Carriers (2009), scritto e diretto dai fratelli Àlex e David Pastor, catalani di Barcellona, appartiene al sempre fecondo genere post-apocalittico proponendone l'ennesima declinazione in cui - alla stregua del recente The Road - lo spettatore non è informato su cosa abbia scatenato l'immane catastrofe (in questo caso un contagio), gli basta sapere che i pochi scampati alla decimazione della razza umana avanzano lungo il racconto cercando solo, costi quel che costi, di sopravvivere. Nell'ipotesi di un mondo degenerato all'improvviso, quindi, l'unico modo per salvare la pelle risulta quello di accantonare ogni regola civile e cominciare a pensare come un animale selvatico. Meglio: come un predatore. Una prospettiva che non ci mette molto a diventare sacra per Brian (un aitante Chris Pine in fase ante-Star Trek), il giovane protagonista che a bordo di una delle tante macchine trovate lungo il cammino viaggia in fuga dall'epidemia sul confine tra Texas e Messico (splendidamente fotografato, va detto!) assieme al fratello Danny, la fidanzata Bobby e l'amica «particolare» Kate. La loro meta, un cadente alberghetto on the beach dove i fratelli trascorrevano felici vacanze adolescenziali, incarna la flebile, nonché vana, speranza di ritrovare la perduta normalità.

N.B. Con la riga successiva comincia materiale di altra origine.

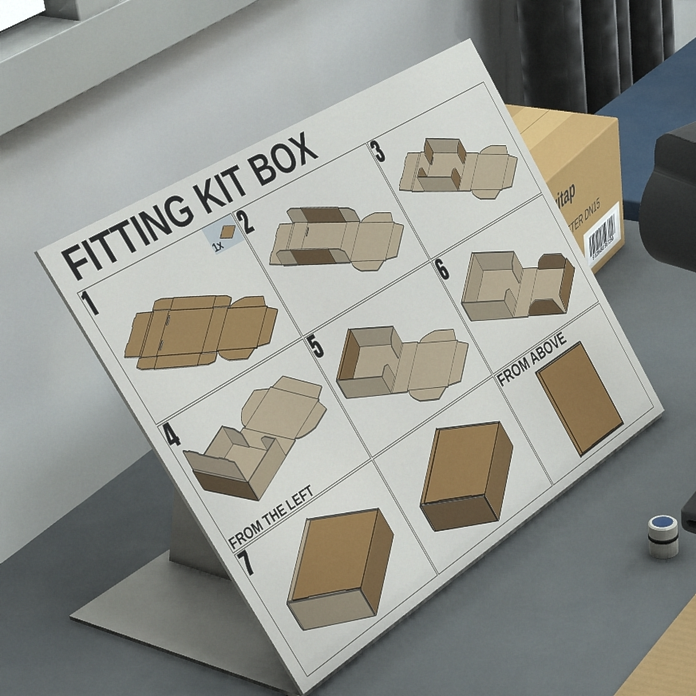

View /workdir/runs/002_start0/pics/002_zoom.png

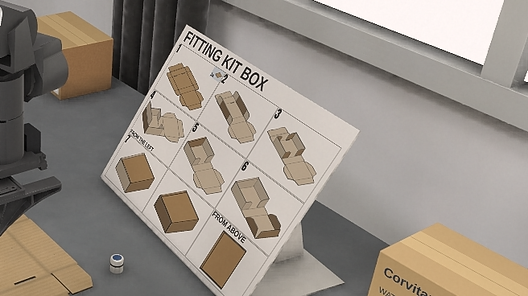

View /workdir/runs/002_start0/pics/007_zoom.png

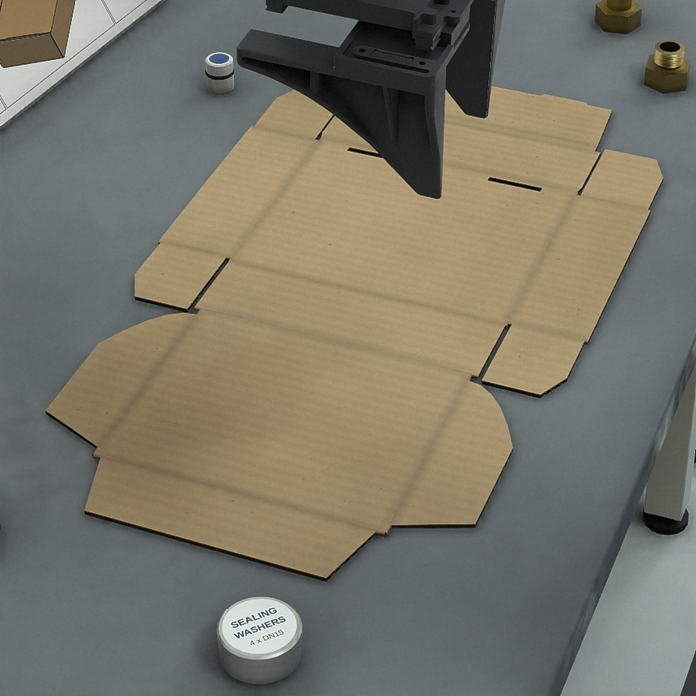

Il film, pur non proponendo di fatto alcunché di nuovo, è per certi versi eccezionale, mostrandoci come basti poco (quando si ha talento) a irretire verosimilmente il pub- blico per rivelarsi decisamente bello e appassionante in numerosi suoi momenti. Anzitutto per la capacità che i Pastor hanno di sfruttare con maestria il risicato budget a disposizione, non sprecandosi in un inutile tripudio di effetti speciali, con panoramiche di città infuocate e masse di contagiati belanti in claudicante avanzamento; no, il lavoro dei due cineasti spagnoli procede piuttosto per sottrazione filtrando con dedizione meticolosa l'essenza dei modelli di riferimento (l'australiano Interceptor sicuramente tra tutti), evitando di perdersi nel citazionismo più bieco e focalizzando sulla disponibilità di benzina da parte degli scampati il suo asse portante (al riguardo non c’è dubbio quanto sia azzeccato il titolo del film: «carriers» è infatti termine che può riferirsi tanto ai vettori del virus - gli esseri umani - quanto ai mezzi di trasporto che permettono la salvezza).
Nei suoi stringati 84 minuti di durata la pellicola, girata con indubbia competenza tecnica e prodotta in America due anni prima dell'uscita, inanella in maniera non banale bei momenti di tensione, mettendo in scena nel modo più cruento scontri che richiedono decisioni estreme sul piano degli affetti più cari (inutile accennare di più, lo spoiler è in agguato). Certo, qua e là taluni sviluppi potevano essere meglio acconciati (quando Pine gioca a golf in mezzo al nulla, per esempio, era un momento che magari avrebbe offerto spunti di riflessione notevole sulla caducità delle cose) ma Carriers è la riprova di come si possa ancora giocare con gli stereotipi, soprattutto nel cinema di genere, basta saperlo fare con la dovuta sobrietà, e la scelta di mostrare un'«apocalisse minimalista» (come la chiama Elvezio Sciallis sul La Tela Nera) anziché depauperare di mordente la storia la impreziosisce d'un mood tutto suo, che evita i luoghi comuni per raccontare la carne che viene consumata dal morbo, il dolore che si sostituisce alla coscienza e l'istinto che predomina sulle emozioni. Bello, notevole, da segnalare.